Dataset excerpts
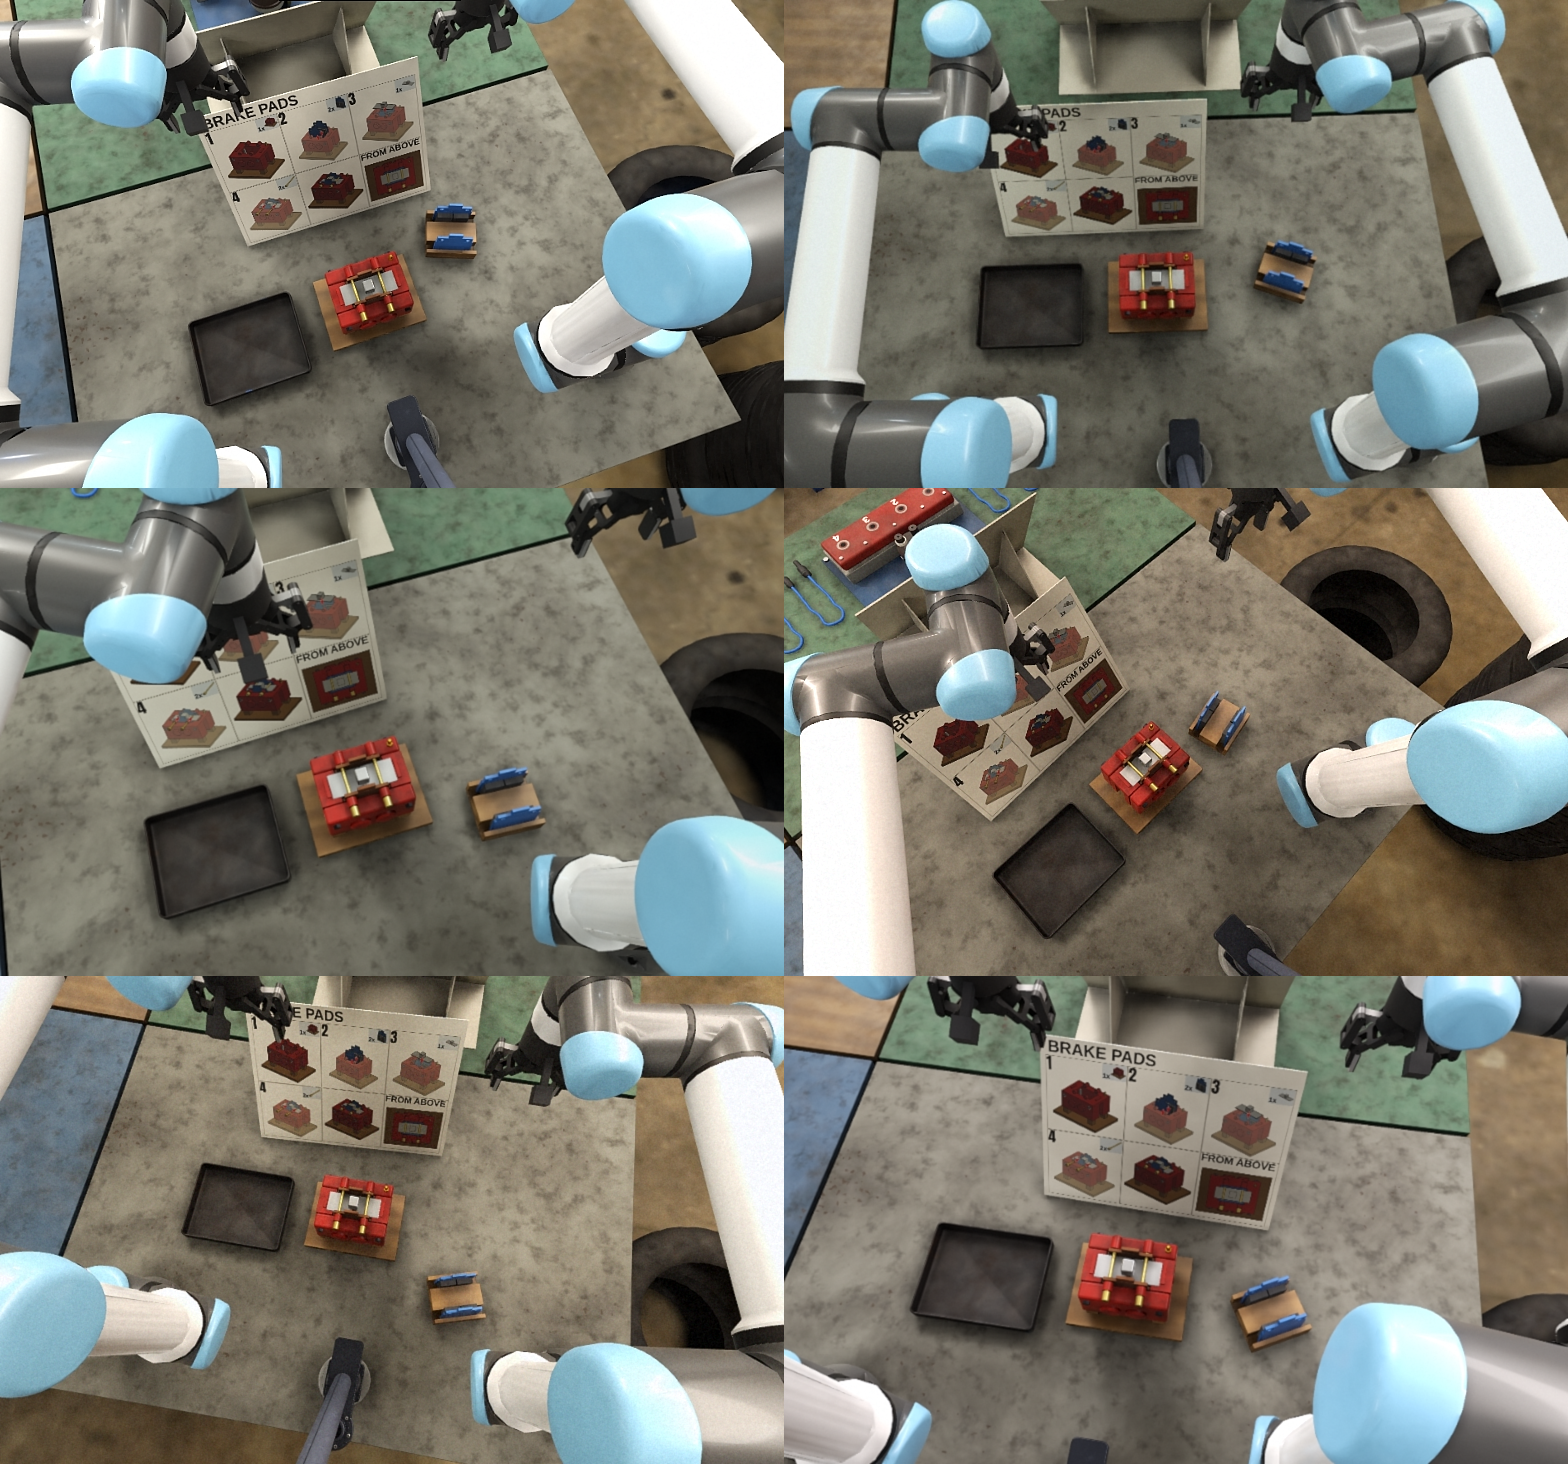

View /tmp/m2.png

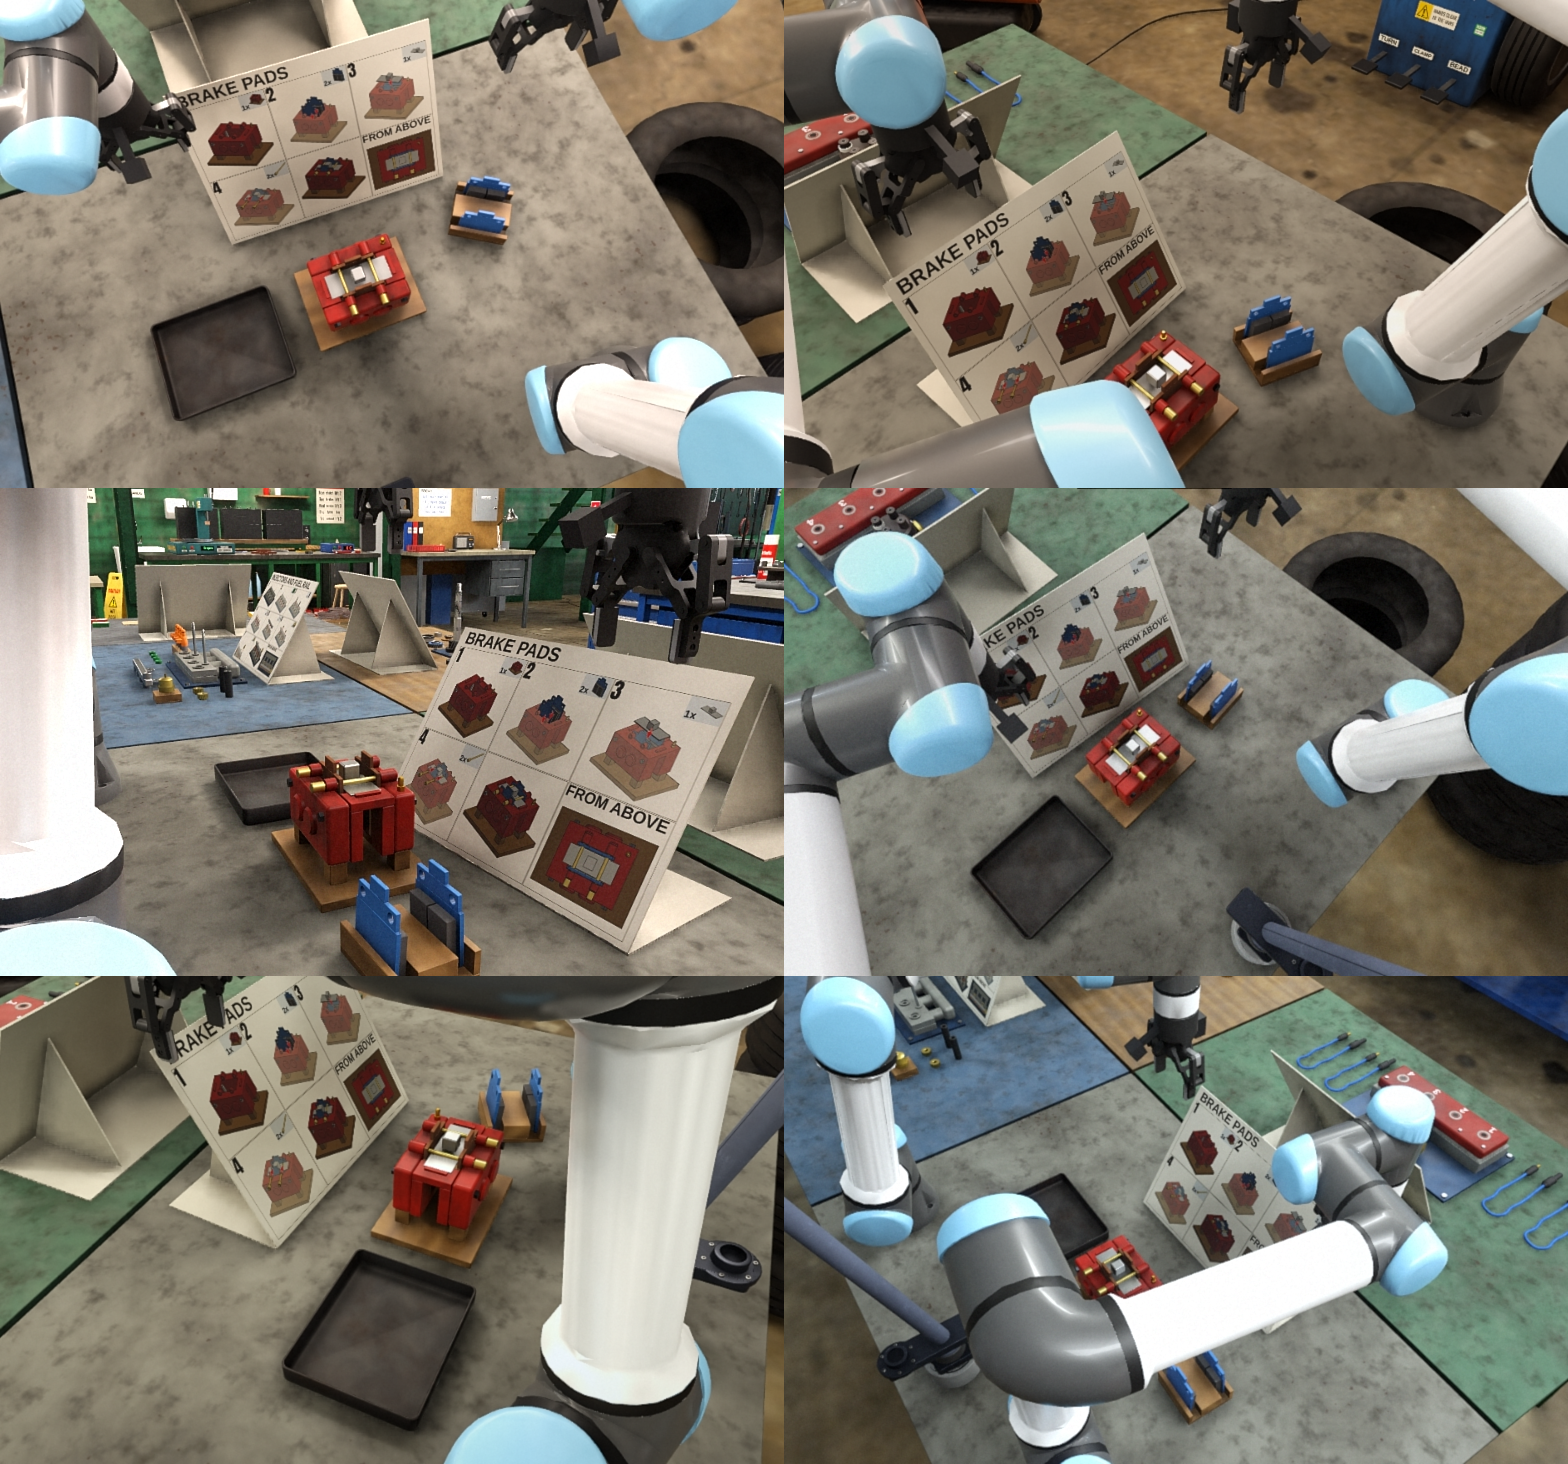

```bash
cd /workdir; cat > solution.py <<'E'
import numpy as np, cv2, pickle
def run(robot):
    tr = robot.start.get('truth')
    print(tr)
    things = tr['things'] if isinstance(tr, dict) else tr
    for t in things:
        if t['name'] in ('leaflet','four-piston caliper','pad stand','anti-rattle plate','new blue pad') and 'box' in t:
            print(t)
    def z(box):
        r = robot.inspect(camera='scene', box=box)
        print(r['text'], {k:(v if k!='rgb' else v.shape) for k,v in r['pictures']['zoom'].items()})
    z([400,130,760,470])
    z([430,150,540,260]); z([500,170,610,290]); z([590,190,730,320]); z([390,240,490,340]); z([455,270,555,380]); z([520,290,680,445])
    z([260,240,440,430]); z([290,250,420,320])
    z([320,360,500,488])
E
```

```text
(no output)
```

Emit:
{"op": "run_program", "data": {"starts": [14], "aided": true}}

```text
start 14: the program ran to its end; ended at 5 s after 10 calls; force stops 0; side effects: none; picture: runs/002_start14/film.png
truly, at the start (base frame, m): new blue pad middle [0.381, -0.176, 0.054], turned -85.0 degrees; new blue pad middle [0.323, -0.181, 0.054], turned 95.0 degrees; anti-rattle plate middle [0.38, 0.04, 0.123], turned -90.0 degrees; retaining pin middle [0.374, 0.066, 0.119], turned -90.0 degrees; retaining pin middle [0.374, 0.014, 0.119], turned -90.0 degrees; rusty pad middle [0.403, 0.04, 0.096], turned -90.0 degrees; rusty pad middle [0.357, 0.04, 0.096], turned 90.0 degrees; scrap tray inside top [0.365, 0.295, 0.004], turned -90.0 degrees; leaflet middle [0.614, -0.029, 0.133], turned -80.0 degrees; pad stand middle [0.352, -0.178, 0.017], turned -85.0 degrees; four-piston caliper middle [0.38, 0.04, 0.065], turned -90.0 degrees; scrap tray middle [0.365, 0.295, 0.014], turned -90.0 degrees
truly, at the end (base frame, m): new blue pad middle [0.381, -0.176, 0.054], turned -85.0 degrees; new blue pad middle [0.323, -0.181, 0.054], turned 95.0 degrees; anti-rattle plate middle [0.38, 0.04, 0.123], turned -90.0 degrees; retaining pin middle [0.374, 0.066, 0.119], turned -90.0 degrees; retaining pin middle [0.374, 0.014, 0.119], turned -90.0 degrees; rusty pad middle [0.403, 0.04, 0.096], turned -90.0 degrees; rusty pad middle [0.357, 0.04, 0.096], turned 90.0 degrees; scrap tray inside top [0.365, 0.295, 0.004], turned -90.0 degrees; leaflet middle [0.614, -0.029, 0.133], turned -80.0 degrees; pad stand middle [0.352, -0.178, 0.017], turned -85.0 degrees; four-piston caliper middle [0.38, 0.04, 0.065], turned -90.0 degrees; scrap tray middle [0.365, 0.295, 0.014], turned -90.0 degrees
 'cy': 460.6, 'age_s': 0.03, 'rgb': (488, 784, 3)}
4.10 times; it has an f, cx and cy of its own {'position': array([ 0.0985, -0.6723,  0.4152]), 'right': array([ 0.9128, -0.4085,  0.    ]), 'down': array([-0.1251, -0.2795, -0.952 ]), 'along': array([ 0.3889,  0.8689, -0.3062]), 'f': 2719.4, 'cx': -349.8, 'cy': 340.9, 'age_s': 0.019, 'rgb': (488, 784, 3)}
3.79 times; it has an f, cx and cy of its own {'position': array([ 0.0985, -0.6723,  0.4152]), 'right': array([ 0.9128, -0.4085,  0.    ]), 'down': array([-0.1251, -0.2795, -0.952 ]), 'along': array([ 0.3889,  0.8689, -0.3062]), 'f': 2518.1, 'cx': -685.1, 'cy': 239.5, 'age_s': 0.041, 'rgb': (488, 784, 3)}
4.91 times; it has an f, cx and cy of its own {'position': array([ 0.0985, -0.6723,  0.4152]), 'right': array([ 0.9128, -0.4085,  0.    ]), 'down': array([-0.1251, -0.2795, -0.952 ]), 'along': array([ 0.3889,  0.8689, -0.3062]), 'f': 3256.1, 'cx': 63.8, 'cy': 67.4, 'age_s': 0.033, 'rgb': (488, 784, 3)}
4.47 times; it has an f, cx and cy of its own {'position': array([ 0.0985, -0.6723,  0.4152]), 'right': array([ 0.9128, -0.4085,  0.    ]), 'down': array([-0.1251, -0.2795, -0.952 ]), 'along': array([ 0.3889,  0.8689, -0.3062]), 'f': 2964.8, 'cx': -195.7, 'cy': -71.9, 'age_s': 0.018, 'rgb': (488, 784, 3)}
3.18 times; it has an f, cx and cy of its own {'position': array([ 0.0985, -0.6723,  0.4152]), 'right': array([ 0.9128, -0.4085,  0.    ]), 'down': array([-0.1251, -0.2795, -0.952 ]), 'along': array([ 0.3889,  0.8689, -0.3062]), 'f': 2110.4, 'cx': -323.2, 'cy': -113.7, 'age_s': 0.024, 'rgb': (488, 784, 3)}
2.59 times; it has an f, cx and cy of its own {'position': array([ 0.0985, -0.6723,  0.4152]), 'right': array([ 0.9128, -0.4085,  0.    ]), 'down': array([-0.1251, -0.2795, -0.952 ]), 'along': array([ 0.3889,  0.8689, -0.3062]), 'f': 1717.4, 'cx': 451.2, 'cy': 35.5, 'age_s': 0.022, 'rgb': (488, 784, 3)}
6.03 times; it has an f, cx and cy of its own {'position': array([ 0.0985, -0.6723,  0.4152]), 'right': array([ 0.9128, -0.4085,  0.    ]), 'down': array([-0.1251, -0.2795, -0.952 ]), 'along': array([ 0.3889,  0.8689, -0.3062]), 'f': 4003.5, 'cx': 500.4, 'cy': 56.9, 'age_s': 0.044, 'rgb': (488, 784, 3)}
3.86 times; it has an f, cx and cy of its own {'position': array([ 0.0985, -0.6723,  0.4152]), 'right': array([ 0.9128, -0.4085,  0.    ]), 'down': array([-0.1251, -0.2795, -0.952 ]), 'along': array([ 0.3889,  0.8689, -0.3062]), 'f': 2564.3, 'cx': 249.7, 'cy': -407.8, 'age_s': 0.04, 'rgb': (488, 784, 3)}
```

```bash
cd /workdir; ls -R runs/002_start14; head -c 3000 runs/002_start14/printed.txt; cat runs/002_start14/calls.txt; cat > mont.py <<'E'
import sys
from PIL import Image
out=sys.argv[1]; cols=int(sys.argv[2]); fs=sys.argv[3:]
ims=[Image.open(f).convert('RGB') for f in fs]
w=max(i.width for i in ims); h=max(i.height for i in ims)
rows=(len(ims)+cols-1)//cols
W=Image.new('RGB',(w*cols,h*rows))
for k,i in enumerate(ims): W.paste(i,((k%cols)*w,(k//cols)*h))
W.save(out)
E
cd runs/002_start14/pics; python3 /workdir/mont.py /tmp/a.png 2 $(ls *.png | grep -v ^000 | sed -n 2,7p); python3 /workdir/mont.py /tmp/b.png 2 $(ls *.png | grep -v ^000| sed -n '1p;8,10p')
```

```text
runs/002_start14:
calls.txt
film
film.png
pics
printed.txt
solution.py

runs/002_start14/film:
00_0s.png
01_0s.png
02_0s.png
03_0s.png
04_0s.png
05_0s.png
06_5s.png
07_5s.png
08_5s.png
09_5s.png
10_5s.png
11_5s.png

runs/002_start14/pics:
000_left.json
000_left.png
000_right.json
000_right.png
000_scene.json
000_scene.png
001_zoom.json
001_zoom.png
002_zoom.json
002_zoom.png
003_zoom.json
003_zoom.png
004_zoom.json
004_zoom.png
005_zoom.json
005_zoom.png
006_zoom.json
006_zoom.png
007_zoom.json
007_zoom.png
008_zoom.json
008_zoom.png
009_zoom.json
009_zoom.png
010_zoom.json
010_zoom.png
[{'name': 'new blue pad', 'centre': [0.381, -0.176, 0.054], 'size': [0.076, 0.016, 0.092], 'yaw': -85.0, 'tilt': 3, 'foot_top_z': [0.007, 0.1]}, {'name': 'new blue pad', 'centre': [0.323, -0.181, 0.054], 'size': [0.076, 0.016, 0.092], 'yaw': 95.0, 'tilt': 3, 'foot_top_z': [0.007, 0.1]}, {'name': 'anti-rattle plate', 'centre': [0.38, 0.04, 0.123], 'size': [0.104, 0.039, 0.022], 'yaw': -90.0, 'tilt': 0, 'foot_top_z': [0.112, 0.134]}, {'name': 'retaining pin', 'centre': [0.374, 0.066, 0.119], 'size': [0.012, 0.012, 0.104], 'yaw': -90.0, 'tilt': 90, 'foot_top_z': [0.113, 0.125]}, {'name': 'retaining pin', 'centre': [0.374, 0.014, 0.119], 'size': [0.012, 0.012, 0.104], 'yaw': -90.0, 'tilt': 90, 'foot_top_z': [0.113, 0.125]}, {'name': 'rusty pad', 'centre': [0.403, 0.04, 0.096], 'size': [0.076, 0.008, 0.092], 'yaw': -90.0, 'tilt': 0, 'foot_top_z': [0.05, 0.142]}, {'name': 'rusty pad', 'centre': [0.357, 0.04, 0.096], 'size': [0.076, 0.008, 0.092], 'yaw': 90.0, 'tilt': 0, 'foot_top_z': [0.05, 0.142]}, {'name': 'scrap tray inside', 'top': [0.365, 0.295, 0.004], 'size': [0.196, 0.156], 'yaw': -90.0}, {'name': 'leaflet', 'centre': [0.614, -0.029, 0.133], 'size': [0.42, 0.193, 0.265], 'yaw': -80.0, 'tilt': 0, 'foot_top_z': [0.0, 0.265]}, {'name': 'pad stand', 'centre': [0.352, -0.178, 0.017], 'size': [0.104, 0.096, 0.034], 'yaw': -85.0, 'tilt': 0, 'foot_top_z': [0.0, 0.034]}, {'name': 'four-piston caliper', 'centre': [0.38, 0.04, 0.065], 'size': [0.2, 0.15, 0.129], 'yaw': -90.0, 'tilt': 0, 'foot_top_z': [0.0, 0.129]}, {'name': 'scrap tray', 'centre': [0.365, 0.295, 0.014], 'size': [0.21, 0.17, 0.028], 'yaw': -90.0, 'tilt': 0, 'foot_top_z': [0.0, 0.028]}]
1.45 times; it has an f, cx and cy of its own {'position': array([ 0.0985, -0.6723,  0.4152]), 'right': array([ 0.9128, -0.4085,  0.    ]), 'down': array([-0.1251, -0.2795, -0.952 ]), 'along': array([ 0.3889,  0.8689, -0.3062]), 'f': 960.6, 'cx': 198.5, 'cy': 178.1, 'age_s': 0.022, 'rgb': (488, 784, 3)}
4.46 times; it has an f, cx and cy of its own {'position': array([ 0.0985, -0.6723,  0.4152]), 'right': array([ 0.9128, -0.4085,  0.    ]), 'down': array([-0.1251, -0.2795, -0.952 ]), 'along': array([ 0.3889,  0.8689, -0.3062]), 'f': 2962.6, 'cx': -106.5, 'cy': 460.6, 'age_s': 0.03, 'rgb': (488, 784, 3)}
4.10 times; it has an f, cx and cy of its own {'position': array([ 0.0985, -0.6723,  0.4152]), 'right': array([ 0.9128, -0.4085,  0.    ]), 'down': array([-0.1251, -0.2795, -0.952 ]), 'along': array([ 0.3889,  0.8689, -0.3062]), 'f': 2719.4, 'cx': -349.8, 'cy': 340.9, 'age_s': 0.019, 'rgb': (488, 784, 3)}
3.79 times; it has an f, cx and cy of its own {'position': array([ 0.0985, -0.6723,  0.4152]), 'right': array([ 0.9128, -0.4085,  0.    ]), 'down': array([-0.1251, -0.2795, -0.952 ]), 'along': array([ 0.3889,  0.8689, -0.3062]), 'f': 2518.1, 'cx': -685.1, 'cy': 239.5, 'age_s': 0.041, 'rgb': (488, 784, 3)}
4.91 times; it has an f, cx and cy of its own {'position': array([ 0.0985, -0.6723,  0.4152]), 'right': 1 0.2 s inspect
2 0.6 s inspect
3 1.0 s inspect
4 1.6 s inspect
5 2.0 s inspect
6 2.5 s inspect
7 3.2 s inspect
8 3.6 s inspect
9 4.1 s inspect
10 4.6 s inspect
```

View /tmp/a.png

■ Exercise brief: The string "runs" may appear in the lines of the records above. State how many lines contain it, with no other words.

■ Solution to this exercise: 6